Das Duo im defensiven Mittelfeld erstickte die zaghaften Stuttgarter Angriffsversuche bereits im Ansatz. Dahinter verbrachte die Viererkette einen ruhigen Abend. Jerome Boateng und Holger Badstuber harmonierten in der Mitte. Philipp Lahm und Rafinha auf den Außenbahnen waren selten gefordert. "Man gewinnt heute Spiele in der Defensive - und da haben wir überhaupt nichts zugelassen", lobte Heynckes.

Schweinsteiger trägt Gips

So soll es nach dem Holperstart auch in der Bundesliga wieder aufwärts gehen. "Den Schwung wollen wir mitnehmen", sagte Keeper Manuel Neuer. Auf Bastian Schweinsteiger müssen die Münchner dabei verzichten. Er trägt erst einmal für eine Woche Gips.

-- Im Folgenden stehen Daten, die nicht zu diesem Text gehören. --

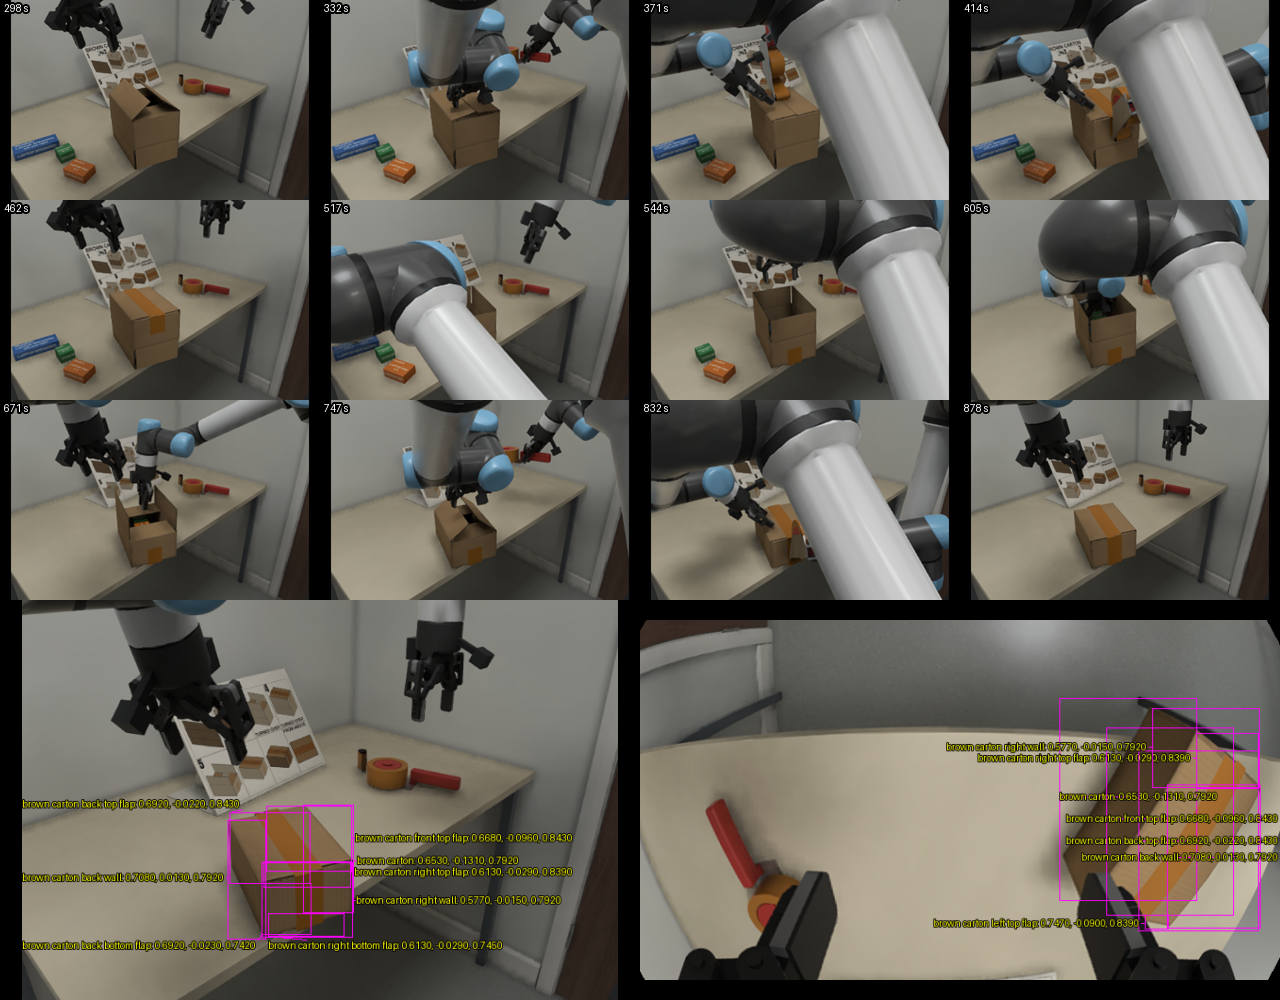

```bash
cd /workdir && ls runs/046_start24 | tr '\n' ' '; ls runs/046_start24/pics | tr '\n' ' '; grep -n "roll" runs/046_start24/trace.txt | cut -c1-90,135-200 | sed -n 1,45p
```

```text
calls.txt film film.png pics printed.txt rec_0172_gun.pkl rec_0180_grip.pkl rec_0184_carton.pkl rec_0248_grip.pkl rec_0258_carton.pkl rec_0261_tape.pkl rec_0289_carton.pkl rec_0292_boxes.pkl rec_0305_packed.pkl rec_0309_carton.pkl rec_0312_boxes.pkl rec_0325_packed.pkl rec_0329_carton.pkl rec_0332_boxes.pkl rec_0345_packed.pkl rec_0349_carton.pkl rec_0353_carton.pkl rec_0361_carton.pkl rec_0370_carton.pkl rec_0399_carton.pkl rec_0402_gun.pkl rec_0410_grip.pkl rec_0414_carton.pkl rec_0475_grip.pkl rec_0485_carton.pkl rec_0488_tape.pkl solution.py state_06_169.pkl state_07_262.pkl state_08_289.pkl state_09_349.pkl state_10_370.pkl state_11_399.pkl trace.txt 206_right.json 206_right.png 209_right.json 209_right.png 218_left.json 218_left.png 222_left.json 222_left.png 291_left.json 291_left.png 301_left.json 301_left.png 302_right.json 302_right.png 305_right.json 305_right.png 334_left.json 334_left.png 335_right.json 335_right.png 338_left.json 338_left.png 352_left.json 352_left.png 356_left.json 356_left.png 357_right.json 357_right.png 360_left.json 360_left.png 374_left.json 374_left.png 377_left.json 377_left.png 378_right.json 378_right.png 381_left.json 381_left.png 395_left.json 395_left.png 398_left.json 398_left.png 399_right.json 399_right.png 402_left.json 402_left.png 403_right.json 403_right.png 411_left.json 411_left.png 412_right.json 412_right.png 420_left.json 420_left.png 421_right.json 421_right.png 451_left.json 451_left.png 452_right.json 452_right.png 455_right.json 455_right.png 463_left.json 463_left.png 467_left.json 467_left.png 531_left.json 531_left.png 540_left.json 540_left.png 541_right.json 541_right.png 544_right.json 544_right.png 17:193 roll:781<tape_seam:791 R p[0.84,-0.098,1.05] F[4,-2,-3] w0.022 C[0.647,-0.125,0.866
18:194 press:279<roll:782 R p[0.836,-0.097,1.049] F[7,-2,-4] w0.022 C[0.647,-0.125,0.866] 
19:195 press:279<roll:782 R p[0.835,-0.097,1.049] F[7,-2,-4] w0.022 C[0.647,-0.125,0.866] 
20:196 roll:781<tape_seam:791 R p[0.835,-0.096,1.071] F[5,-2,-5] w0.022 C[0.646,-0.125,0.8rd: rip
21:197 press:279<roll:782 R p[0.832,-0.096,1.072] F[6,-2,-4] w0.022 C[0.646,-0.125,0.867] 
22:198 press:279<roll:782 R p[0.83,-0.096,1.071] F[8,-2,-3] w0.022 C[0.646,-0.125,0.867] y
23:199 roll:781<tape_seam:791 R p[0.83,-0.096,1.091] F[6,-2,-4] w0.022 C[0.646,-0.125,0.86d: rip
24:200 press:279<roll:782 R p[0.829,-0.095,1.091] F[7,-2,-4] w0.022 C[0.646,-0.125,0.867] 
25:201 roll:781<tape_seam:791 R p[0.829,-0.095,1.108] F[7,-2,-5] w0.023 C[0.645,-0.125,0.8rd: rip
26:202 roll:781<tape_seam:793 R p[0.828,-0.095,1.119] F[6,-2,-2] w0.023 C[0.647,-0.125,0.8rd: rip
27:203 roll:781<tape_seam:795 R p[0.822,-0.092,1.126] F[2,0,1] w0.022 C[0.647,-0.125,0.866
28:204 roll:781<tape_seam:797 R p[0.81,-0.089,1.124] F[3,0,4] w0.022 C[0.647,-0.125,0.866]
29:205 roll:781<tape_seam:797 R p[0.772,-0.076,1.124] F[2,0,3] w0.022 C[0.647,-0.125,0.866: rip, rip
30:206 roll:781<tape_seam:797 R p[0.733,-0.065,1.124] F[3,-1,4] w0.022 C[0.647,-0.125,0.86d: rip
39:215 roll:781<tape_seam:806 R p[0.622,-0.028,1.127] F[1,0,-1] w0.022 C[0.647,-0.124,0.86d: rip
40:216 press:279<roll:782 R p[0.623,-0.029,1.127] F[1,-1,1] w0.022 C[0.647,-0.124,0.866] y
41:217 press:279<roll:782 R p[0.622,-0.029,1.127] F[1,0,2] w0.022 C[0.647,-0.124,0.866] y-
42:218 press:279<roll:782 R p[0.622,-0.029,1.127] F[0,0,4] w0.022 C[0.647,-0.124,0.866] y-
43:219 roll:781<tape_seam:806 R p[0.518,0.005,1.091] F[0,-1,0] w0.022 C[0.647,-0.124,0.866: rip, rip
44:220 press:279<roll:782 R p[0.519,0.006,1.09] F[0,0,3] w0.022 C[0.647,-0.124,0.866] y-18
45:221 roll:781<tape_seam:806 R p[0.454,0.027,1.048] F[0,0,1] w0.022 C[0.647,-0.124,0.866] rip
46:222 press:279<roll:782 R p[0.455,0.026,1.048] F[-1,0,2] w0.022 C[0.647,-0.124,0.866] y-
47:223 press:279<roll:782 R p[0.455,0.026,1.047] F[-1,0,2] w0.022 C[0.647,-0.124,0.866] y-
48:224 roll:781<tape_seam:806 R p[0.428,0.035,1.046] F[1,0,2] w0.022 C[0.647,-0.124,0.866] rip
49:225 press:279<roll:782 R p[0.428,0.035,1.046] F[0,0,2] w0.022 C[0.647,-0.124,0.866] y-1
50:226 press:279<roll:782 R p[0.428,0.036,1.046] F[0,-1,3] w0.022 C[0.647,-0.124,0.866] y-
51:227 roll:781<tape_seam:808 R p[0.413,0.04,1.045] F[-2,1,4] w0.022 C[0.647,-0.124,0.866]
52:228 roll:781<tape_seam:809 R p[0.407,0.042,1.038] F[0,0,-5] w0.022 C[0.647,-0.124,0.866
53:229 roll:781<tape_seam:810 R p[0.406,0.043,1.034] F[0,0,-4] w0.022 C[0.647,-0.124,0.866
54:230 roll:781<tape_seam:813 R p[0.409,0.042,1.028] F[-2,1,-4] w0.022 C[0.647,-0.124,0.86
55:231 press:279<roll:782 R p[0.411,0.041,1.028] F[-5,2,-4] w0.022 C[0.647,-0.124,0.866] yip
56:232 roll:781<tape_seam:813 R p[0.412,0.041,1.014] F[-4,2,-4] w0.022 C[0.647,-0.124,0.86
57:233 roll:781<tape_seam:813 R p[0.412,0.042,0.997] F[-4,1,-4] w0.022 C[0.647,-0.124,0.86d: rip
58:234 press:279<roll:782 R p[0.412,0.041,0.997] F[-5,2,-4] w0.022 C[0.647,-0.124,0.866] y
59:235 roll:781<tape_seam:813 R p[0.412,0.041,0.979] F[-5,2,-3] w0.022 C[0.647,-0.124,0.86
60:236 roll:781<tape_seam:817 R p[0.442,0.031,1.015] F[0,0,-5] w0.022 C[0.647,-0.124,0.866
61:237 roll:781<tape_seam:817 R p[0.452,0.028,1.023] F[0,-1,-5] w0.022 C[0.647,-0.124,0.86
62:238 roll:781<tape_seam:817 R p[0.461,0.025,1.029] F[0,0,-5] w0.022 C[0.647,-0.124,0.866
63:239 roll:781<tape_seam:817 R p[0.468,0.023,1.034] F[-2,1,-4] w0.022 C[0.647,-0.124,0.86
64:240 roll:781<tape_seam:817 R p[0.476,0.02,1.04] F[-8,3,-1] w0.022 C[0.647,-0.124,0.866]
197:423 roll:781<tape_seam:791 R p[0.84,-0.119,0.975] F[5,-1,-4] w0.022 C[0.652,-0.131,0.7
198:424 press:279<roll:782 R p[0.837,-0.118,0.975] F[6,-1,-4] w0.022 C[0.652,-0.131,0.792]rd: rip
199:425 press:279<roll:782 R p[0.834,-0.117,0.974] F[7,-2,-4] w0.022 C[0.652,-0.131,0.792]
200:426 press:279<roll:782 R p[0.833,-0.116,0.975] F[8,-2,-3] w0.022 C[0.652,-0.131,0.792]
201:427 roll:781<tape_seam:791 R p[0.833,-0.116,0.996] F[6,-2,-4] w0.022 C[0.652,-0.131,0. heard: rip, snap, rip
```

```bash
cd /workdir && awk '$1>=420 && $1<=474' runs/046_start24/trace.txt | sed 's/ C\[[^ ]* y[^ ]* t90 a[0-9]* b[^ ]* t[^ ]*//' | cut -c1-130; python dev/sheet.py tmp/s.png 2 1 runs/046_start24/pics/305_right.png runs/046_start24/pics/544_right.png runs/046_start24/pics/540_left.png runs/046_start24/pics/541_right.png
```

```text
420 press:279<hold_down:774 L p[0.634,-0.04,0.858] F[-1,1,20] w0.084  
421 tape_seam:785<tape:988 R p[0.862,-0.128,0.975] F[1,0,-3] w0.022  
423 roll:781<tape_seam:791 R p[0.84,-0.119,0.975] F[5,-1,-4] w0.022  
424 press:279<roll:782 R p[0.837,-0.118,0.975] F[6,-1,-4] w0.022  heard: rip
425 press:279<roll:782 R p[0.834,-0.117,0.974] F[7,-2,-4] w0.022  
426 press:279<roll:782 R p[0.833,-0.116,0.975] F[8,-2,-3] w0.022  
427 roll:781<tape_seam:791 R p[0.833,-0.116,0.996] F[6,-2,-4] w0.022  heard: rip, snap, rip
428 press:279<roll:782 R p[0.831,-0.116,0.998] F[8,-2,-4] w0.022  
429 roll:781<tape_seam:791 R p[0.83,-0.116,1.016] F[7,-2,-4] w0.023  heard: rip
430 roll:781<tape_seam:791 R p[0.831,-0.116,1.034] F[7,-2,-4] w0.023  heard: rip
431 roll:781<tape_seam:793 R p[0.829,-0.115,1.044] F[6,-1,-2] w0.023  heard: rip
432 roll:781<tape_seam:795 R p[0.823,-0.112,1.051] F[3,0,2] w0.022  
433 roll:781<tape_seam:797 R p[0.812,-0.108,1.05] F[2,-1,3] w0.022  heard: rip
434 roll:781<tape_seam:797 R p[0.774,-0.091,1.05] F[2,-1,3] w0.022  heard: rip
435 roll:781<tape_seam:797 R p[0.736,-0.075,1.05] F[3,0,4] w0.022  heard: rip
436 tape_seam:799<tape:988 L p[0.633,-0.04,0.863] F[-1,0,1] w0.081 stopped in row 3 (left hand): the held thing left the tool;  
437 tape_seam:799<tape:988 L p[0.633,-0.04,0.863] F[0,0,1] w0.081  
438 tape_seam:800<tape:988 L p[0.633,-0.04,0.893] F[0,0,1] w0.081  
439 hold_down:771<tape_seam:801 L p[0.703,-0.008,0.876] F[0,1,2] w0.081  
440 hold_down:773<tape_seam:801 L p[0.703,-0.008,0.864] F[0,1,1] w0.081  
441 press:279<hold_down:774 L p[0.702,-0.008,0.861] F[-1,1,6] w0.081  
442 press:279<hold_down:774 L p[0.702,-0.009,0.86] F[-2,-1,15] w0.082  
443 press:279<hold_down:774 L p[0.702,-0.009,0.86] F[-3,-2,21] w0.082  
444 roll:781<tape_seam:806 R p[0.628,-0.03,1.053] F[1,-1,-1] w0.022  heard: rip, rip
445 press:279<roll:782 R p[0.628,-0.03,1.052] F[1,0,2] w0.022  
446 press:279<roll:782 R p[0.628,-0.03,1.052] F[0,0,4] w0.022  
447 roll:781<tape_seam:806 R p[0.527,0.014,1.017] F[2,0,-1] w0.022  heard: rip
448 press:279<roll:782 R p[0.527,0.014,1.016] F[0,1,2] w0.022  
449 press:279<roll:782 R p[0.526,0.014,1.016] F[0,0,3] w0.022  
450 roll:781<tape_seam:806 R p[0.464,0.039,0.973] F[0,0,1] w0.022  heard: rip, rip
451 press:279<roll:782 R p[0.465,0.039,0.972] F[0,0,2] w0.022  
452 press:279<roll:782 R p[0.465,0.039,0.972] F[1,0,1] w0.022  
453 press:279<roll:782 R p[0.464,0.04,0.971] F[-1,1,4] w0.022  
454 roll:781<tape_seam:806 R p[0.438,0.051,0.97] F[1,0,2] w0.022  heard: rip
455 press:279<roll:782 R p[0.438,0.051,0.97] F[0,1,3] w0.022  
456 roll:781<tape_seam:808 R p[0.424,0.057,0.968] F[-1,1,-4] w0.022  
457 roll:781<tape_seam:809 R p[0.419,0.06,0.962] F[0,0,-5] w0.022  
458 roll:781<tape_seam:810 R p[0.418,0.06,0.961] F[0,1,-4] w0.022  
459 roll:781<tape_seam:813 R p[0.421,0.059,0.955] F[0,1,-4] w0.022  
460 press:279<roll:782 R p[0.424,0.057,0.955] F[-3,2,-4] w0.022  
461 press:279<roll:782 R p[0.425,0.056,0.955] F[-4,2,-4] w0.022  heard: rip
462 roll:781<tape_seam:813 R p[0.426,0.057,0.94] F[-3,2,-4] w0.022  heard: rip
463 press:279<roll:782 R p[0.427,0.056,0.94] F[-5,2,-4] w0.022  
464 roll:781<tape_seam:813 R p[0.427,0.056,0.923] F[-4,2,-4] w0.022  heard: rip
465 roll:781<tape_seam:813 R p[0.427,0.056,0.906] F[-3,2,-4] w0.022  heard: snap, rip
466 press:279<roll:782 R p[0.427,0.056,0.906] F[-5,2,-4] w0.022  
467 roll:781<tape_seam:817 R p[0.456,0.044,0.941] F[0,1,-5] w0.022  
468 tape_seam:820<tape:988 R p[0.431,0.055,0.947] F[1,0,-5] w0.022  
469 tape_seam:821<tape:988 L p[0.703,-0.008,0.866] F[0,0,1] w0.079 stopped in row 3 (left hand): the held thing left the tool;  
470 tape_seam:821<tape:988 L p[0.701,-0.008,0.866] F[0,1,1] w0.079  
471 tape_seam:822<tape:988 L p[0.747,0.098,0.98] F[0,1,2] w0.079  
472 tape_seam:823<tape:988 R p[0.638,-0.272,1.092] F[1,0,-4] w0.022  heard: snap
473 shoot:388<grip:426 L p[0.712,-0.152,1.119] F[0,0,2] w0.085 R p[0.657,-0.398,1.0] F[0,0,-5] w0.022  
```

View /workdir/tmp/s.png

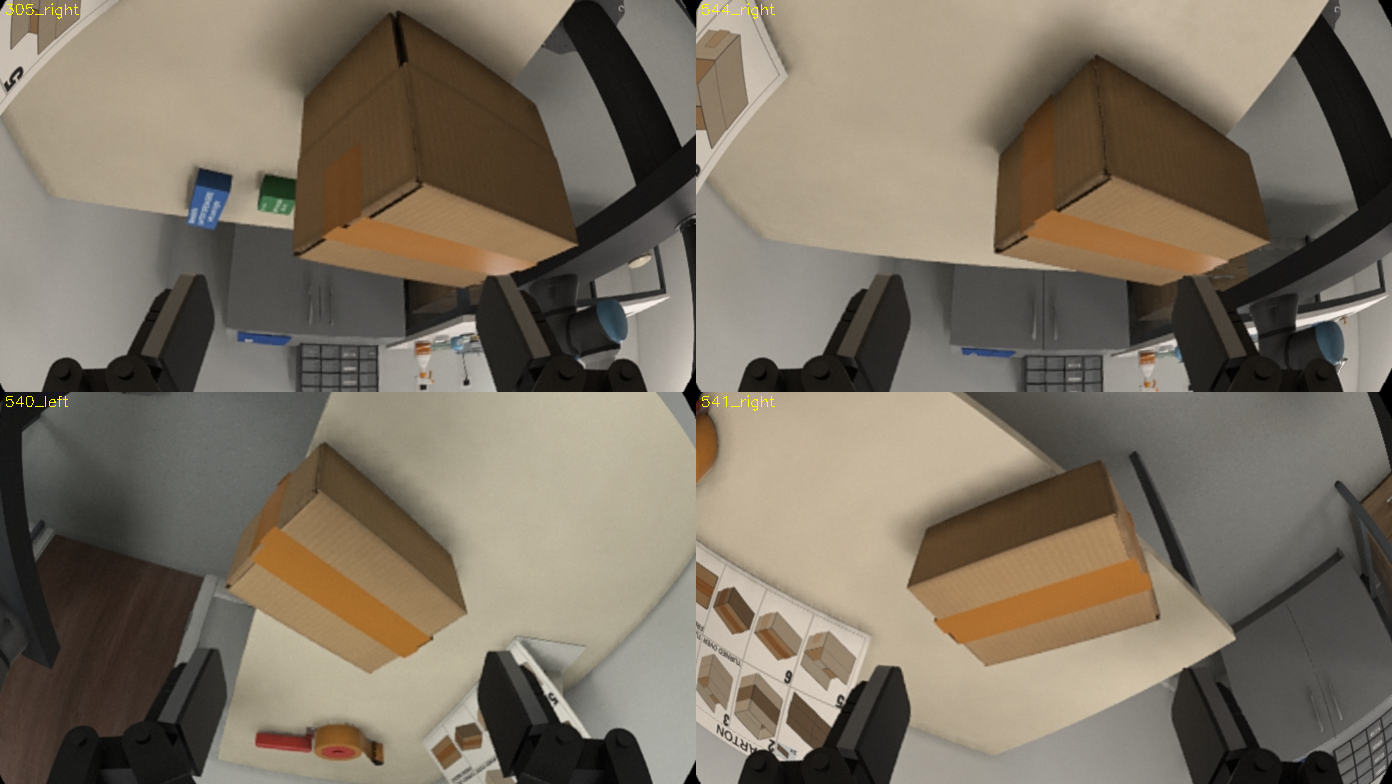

Danach erhält er einen Spezialschuh, mit dem er das Muskelaufbautraining beginnen kann. "Eine Prognose, wann Bastian wieder trainieren oder spielen kann, werden wir zu einem späteren Zeitpunkt bekannt geben", sagte Vereinsarzt Dr. Müller-Wohlfahrt.

Mannschaftskollege Thomas Müller (zum Interview) sprach aus, was in den kommenden Wochen gilt: "Die anderen müssen nun eben wieder in die Bresche springen. Mit Verletzungen müssen wir umgehen können."